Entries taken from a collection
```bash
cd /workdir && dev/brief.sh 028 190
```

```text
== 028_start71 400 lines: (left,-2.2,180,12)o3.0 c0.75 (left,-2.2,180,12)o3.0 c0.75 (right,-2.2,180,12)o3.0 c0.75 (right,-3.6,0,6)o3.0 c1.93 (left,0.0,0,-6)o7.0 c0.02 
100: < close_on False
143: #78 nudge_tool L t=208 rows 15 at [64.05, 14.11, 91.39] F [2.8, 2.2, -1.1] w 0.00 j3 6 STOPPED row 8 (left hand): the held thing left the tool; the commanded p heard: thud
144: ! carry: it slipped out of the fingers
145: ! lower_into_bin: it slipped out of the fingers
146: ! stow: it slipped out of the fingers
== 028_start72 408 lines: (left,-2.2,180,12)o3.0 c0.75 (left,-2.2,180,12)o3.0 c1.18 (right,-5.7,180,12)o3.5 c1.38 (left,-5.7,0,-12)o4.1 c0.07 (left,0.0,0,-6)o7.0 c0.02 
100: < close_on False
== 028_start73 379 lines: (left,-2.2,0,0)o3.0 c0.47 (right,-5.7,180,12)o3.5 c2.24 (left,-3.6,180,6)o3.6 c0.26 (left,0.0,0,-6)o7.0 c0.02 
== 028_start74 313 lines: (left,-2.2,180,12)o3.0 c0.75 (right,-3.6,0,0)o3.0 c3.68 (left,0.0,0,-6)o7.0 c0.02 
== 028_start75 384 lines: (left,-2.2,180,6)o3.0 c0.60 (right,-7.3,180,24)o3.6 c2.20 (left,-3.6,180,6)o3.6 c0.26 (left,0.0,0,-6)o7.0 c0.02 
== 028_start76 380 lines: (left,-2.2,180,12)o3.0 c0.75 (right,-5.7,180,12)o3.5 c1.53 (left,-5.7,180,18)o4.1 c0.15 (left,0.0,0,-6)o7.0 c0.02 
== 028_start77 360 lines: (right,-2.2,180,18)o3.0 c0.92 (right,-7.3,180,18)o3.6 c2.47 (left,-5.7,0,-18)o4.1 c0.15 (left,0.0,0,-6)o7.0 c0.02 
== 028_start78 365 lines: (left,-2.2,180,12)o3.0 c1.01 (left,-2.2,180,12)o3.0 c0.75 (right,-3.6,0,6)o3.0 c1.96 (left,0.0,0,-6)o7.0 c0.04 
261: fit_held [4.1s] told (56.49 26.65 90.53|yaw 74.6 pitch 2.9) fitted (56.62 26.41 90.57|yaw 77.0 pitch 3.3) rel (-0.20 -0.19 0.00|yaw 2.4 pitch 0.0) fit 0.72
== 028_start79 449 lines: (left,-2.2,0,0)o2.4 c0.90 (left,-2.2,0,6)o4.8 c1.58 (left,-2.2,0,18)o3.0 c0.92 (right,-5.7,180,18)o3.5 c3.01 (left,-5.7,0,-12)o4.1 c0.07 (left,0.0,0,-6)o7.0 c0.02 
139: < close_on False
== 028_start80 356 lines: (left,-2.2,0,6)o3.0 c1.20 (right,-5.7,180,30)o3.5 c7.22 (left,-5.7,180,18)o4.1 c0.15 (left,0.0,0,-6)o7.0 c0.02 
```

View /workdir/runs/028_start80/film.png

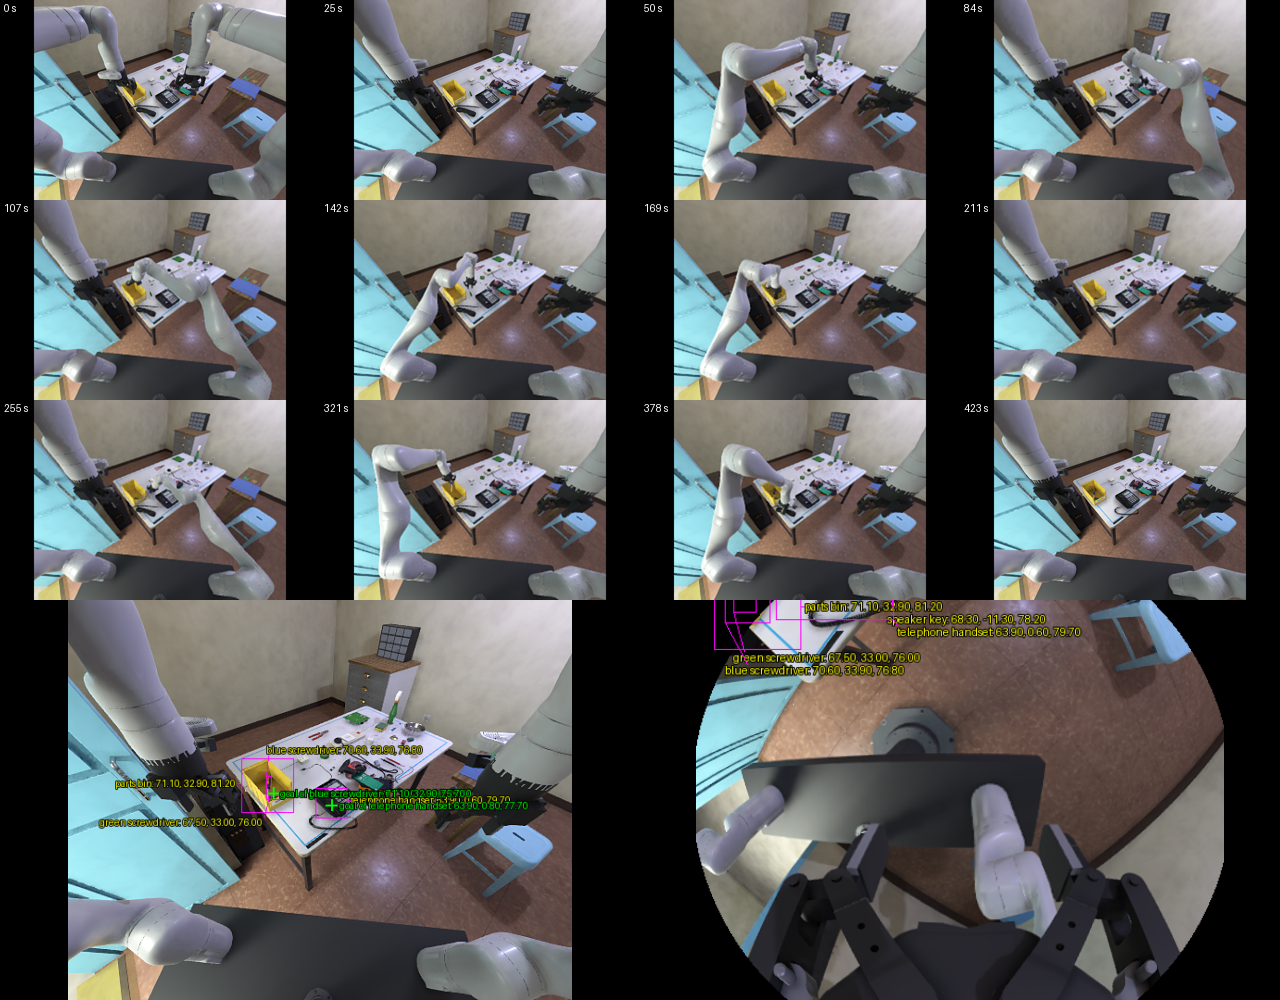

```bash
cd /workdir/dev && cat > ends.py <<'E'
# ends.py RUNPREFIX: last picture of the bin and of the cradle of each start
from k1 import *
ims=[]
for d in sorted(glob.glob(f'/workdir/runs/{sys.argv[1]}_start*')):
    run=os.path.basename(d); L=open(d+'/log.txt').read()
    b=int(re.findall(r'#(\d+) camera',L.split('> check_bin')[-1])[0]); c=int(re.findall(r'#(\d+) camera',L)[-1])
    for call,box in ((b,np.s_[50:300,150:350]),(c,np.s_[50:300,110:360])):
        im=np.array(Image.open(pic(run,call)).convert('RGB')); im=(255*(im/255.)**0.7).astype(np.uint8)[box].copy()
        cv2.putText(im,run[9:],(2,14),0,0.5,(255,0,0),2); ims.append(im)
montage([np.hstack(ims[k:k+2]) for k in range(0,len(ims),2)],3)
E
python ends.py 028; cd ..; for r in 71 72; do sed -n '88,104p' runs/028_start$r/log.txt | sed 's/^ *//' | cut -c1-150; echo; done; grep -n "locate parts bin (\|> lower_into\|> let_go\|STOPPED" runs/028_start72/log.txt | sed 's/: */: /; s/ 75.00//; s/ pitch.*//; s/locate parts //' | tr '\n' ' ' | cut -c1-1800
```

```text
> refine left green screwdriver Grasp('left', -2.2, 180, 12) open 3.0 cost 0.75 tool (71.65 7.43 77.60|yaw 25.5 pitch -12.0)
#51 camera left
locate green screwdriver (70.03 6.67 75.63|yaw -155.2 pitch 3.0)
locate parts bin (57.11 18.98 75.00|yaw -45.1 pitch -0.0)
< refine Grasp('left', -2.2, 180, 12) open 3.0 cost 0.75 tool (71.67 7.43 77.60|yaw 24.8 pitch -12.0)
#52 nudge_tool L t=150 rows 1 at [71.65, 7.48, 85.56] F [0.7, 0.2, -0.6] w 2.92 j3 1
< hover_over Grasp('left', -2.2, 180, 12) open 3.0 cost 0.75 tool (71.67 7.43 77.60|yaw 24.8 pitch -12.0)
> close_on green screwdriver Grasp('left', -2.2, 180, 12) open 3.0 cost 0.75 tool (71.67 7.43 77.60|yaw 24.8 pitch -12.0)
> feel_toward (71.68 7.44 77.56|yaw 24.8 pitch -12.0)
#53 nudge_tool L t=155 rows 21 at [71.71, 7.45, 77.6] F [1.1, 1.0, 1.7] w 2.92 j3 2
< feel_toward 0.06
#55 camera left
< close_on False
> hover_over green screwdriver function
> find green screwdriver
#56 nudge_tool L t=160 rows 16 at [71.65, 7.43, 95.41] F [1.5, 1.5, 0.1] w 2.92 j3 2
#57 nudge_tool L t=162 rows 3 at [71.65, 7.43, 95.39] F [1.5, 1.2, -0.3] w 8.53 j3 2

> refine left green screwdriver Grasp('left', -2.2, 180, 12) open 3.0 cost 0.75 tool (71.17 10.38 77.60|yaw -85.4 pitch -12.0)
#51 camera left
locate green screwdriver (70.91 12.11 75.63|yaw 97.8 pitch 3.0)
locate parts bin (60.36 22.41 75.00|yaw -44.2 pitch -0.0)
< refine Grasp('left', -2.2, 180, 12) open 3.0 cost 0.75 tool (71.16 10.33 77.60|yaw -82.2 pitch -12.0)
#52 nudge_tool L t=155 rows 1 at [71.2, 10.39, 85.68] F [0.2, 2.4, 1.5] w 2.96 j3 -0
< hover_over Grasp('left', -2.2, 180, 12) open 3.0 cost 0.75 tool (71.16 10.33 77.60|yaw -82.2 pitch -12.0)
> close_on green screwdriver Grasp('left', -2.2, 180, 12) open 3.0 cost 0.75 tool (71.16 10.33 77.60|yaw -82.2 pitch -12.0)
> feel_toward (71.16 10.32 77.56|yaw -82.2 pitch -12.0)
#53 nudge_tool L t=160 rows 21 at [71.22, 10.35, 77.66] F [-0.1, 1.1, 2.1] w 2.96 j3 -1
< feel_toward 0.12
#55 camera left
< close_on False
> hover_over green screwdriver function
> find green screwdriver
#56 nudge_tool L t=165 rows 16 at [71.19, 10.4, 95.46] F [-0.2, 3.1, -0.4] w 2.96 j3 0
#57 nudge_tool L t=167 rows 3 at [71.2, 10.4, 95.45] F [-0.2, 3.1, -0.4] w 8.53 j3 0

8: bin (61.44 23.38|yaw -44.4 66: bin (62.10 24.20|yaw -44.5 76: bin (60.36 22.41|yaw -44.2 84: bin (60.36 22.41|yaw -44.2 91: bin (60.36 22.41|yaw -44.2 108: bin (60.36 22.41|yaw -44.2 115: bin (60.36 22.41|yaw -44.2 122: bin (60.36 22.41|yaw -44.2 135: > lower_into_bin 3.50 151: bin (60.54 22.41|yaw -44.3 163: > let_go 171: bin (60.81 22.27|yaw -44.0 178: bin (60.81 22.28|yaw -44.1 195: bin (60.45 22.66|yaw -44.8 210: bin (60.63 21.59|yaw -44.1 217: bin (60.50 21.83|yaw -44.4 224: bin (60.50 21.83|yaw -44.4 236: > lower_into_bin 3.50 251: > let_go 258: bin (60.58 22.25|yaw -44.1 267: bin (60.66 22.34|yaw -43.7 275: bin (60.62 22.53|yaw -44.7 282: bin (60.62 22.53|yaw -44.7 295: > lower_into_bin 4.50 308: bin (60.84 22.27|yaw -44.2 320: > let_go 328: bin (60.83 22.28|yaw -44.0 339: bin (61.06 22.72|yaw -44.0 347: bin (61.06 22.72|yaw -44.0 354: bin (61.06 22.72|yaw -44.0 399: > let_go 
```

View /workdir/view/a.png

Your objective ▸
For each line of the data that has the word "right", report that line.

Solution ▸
== 028_start71 400 lines: (left,-2.2,180,12)o3.0 c0.75 (left,-2.2,180,12)o3.0 c0.75 (right,-2.2,180,12)o3.0 c0.75 (right,-3.6,0,6)o3.0 c1.93 (left,0.0,0,-6)o7.0 c0.02 
== 028_start72 408 lines: (left,-2.2,180,12)o3.0 c0.75 (left,-2.2,180,12)o3.0 c1.18 (right,-5.7,180,12)o3.5 c1.38 (left,-5.7,0,-12)o4.1 c0.07 (left,0.0,0,-6)o7.0 c0.02 
== 028_start73 379 lines: (left,-2.2,0,0)o3.0 c0.47 (right,-5.7,180,12)o3.5 c2.24 (left,-3.6,180,6)o3.6 c0.26 (left,0.0,0,-6)o7.0 c0.02 
== 028_start74 313 lines: (left,-2.2,180,12)o3.0 c0.75 (right,-3.6,0,0)o3.0 c3.68 (left,0.0,0,-6)o7.0 c0.02 
== 028_start75 384 lines: (left,-2.2,180,6)o3.0 c0.60 (right,-7.3,180,24)o3.6 c2.20 (left,-3.6,180,6)o3.6 c0.26 (left,0.0,0,-6)o7.0 c0.02 
== 028_start76 380 lines: (left,-2.2,180,12)o3.0 c0.75 (right,-5.7,180,12)o3.5 c1.53 (left,-5.7,180,18)o4.1 c0.15 (left,0.0,0,-6)o7.0 c0.02 
== 028_start77 360 lines: (right,-2.2,180,18)o3.0 c0.92 (right,-7.3,180,18)o3.6 c2.47 (left,-5.7,0,-18)o4.1 c0.15 (left,0.0,0,-6)o7.0 c0.02 
== 028_start78 365 lines: (left,-2.2,180,12)o3.0 c1.01 (left,-2.2,180,12)o3.0 c0.75 (right,-3.6,0,6)o3.0 c1.96 (left,0.0,0,-6)o7.0 c0.04 
== 028_start79 449 lines: (left,-2.2,0,0)o2.4 c0.90 (left,-2.2,0,6)o4.8 c1.58 (left,-2.2,0,18)o3.0 c0.92 (right,-5.7,180,18)o3.5 c3.01 (left,-5.7,0,-12)o4.1 c0.07 (left,0.0,0,-6)o7.0 c0.02 
== 028_start80 356 lines: (left,-2.2,0,6)o3.0 c1.20 (right,-5.7,180,30)o3.5 c7.22 (left,-5.7,180,18)o4.1 c0.15 (left,0.0,0,-6)o7.0 c0.02 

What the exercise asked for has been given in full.